A fine 2021 Ferretti sembrava viaggiare spedita verso lo sbarco a Taranto. Il gruppo leader mondiale nella progettazione, costruzione e vendita di yacht a motore e da diporto di lusso, un fatturato pari a oltre 800 milioni di euro, esprimeva infatti “soddisfazione per la ratifica del Cipess delle risorse sia nell’ambito del Contratto Istituzionale di Sviluppo di Taranto che per l’istallazione di un sito produttivo Ferretti Group nelle aree Ex Belleli”.
«Grazie a quanto deliberato dal Cipess, oggi Ferretti Group può iniziare un percorso di investimenti a Taranto per sviluppare modelli, stampi, una divisione di ingegneria e un centro di ricerca e tecnologia avanzata su materiali quali carbonio e vetroresina – le parole dell’amministratore delegato del Gruppo Ferretti, Alberto Galassi, dello scorso dicembre – vogliamo fortemente essere in Puglia e contribuire al rilancio di un’ampia area industriale attraverso tecnologie e uomini in grado di imprimere una svolta positiva al modo di fare impresa d’eccellenza». Ieri, però, Emiliano ha rivelato che si sono presentati nuovi ostacoli, in sede di Corte dei Conti.

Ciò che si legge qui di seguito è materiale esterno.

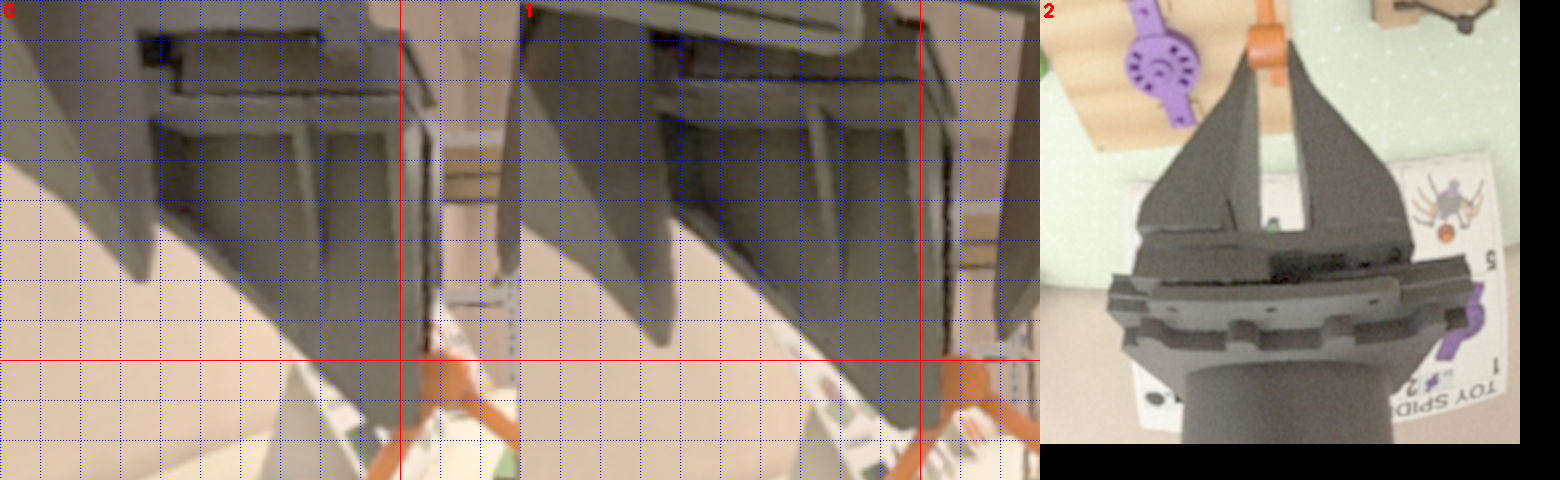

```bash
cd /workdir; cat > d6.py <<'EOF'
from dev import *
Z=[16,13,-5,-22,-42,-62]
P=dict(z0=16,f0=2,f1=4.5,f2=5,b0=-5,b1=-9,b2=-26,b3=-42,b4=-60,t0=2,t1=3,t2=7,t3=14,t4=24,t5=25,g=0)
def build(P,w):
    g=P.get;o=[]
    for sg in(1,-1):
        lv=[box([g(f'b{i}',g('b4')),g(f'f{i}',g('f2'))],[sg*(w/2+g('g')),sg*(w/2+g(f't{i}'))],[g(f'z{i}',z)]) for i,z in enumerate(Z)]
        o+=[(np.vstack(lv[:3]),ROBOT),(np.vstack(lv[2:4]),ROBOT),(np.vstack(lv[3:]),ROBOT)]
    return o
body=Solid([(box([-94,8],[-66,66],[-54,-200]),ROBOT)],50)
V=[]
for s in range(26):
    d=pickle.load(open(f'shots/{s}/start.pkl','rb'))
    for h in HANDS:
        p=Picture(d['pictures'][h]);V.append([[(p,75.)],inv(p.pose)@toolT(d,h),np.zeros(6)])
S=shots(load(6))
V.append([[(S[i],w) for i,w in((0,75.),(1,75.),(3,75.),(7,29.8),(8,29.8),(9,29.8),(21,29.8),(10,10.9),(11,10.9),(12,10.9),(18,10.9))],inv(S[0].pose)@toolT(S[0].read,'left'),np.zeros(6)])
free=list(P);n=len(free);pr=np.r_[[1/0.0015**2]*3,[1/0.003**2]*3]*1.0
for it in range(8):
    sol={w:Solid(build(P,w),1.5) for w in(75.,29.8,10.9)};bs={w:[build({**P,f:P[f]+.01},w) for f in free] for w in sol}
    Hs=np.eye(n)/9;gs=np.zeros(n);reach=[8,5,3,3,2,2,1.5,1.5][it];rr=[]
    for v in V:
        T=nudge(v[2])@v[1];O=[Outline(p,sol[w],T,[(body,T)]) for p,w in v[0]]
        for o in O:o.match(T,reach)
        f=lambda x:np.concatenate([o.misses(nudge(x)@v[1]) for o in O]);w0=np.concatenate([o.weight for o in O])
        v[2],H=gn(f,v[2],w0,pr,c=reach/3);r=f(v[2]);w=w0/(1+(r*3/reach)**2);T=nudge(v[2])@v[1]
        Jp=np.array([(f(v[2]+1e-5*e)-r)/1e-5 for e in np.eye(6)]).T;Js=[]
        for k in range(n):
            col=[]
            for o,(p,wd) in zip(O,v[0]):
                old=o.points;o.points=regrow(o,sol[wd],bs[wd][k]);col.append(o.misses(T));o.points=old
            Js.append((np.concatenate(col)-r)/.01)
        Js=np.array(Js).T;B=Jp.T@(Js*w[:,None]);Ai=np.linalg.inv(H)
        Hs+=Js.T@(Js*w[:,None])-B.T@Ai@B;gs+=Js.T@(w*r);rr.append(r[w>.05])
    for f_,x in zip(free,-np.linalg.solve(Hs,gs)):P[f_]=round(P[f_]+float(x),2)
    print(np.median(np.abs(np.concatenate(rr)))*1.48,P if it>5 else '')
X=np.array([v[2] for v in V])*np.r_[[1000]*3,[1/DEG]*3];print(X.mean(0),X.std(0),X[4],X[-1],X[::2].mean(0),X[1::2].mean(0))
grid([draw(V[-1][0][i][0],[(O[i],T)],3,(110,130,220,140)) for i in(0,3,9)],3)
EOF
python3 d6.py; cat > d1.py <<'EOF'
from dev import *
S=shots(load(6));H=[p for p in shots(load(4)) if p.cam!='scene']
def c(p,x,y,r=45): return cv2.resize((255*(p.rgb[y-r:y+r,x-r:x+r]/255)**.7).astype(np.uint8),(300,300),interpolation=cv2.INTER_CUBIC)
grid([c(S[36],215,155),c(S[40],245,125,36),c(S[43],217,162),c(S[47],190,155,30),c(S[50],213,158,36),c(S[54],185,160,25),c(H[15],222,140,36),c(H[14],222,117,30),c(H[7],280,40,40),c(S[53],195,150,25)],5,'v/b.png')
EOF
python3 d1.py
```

Il governatore ha risposto anche a diverse domande sul tema del Pnrr: «C’è il sospetto fondato che venga investito in sostituzione di fondi nazionali già assegnati al Sud e che così si componga la quota del 40% e c’è il sospetto che in questa maniera i fondi che dovrebbero andare in modo supplementare del Pnrr al Mezzogiorno in realtà sostituiscano soldi che al Sud era già stati dati negli anni passati. Ora l’altro problema vero è che siamo di fronte a una crisi internazionale, c’è un buco nel bilancio dello Stato gigantesco e il Pnrr verrà probabilmente usato per metterci una pezza, sia pure in maniera indiretta».